Given developing countries' discontent with the World Bank funds, it was decided at the 2007 UN Climate Conference in Bali to set up another multilateral fund, the Kyoto Protocol Adaptation Fund. Unlike the funds existing hitherto, this new adaptation fund can count on relatively certain income, which is expected to come from a tax on emissions trading. Latest calculations are, however, that this will enable the fund to cover just about 1 per cent of actual needs. Many developing countries have therefore been pressing for additional funding sources – so far unsuccessfully. Contrastingly, the developing countries were successful in negotiating the composition of the board: they make up the majority.

The Swiss suggestion


For once, Switzerland put forward one of the most sensible suggestions regarding possible ways of replenishing the adaptation fund. In 2006 it tabled the idea of a global CO2 tax, which could bring in as much as 50 billion dollars in the coming year alone. Yet Switzerland has still made no firm commitment that the entire CO2 tax take should go to the Bali Fund. At the climate talks in Bonn in early April, Switzerland announced that all existing options were being studied and that the distribution centre could even be a World Bank fund.

Developing countries and non-governmental organisations take a different view on this point. They are in no doubt that the World Bank is unsuited for the role of global climate bank. That would be like setting a fox to keep the geese. After all, the World Bank is using its regular budget to bankroll a growing number of coal-fired power station projects detrimental to the climate, and to fund oil production. The criticism levelled at the GEF Fund is that so far it has financed a markedly smaller number of projects in countries with high poverty levels than in countries with less poverty. This is why only the Bali Fund or a new institution under the UNFCCC Secretariat should be entrusted with climate adaptation funding.

Alliance Sud demands


For decades the industrialised countries have been warming up the atmosphere, giving rise to climate change. They should therefore also pay for the consequences and extend financial and technical support to developing countries for adaptation purposes. The funding must be continuous and predictable and must not come at the expense of development cooperation or poverty reduction.
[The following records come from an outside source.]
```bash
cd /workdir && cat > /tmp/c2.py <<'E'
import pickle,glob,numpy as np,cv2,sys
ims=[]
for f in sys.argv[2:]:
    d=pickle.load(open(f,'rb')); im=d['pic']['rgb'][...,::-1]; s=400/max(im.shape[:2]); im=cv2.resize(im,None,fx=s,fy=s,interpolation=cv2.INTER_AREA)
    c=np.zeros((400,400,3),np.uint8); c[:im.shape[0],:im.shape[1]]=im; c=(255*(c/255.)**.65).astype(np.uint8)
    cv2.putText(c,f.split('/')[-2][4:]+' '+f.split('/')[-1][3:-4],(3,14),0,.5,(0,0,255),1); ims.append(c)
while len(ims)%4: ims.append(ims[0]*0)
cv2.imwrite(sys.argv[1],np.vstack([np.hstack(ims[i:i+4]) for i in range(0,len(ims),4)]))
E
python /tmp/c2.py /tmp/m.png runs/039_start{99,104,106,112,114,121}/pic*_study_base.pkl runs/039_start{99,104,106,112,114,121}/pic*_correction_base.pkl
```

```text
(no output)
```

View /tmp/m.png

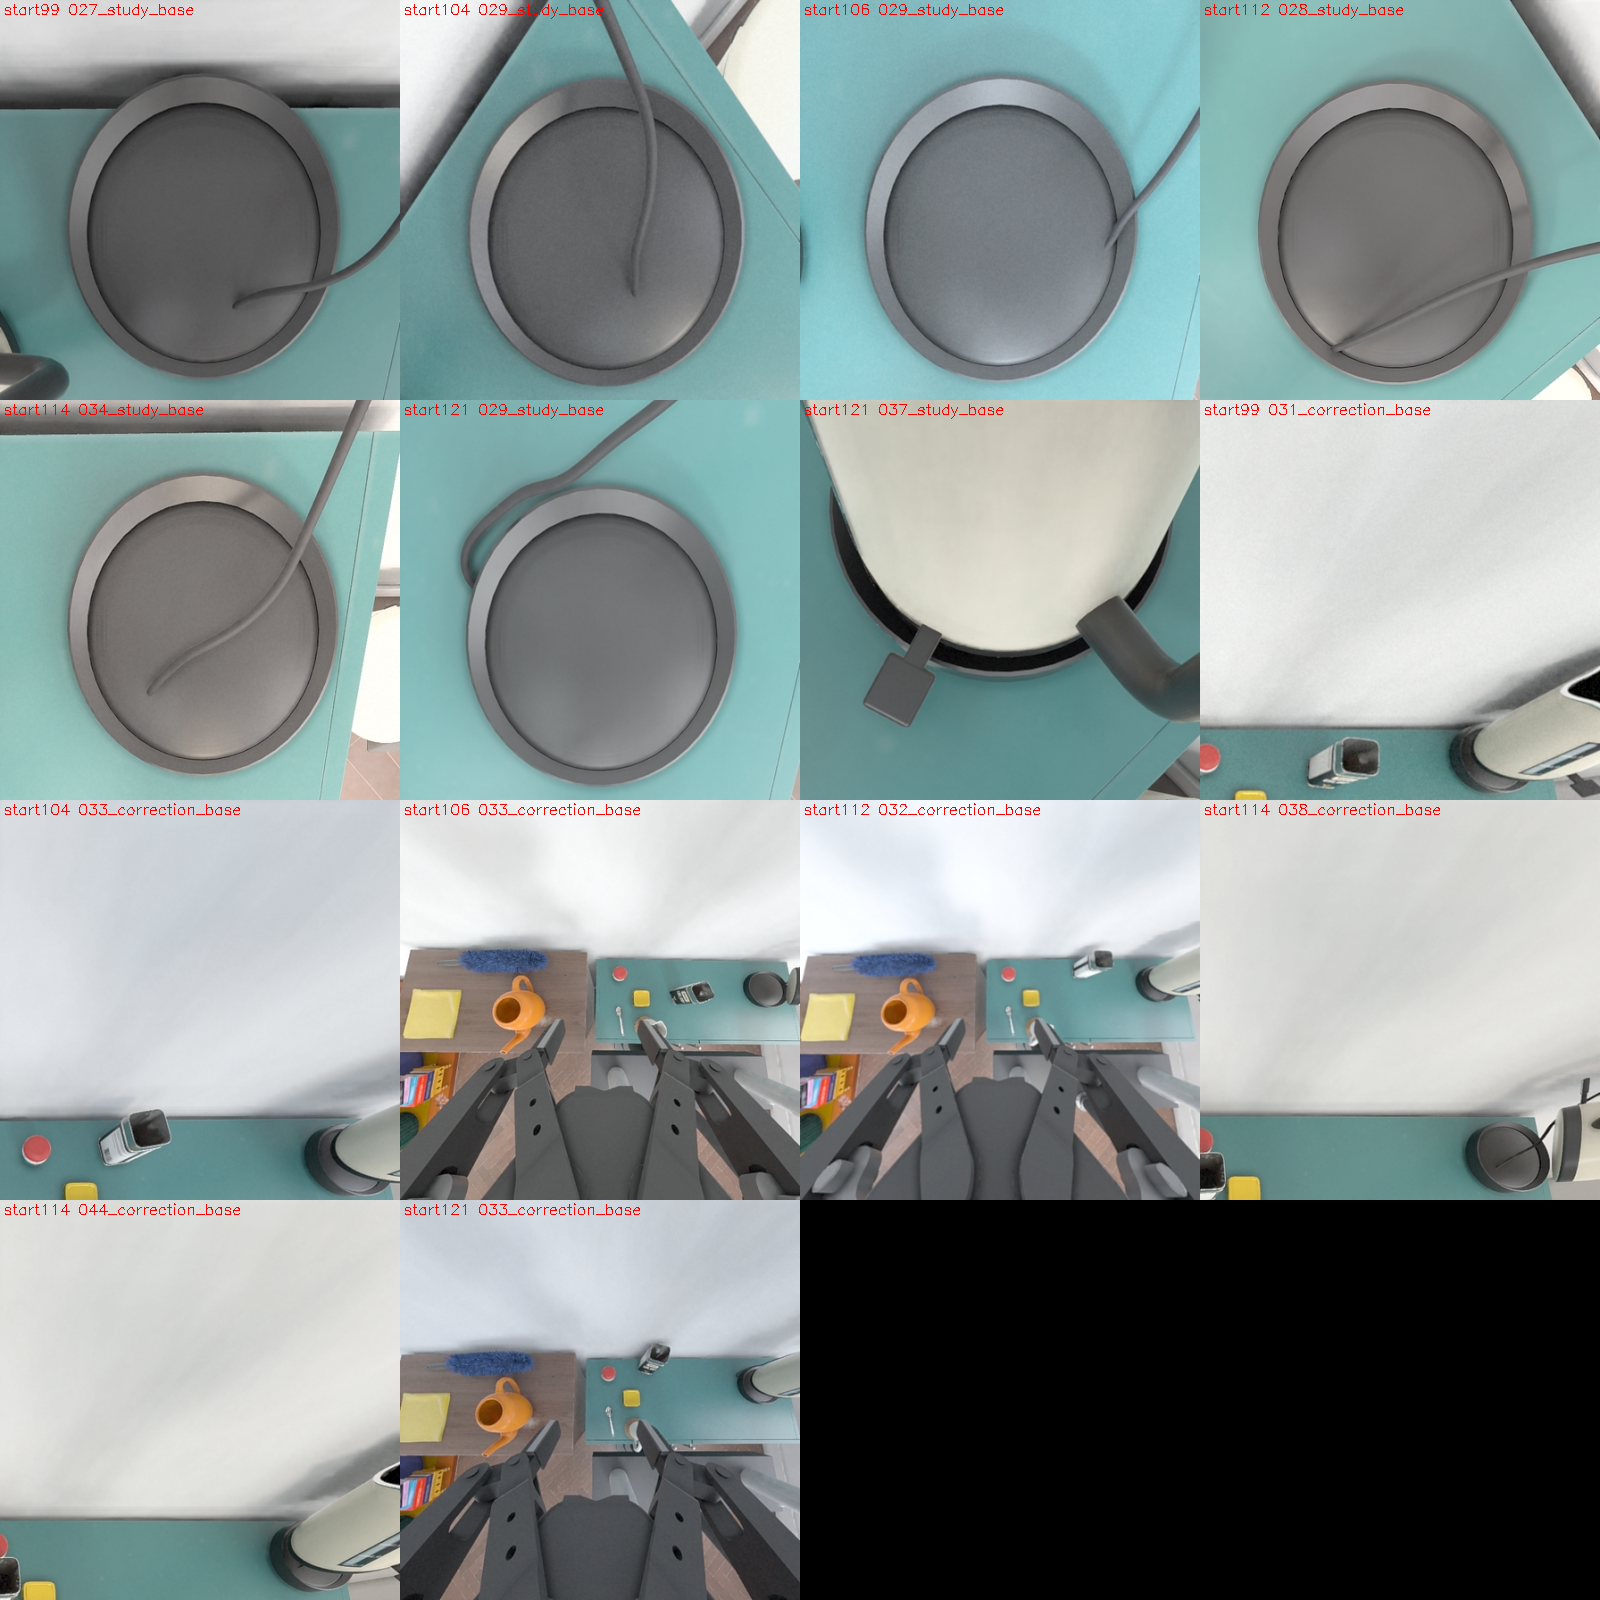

Alliance Sud therefore endorses the Swiss suggestion of a global CO2 tax. Implementing this suggestion will be no easy matter, however. It is facing political resistance, and counter-proposals have been formulated. Switzerland must now resolutely and skilfully counter the resistance to its cause. In addition, it must state clearly that the monies should be channelled through the «Bali Fund» (Kyoto Protocol Adaptation Fund) and not through World Bank funds. Developmentally meaningful adaptation projects call for significant co-determination by developing countries and their people as well as possibilities for independent monitoring and evaluation.

Ways and means should be found at the domestic policy level to finance Switzerland's contribution to the Bali Fund.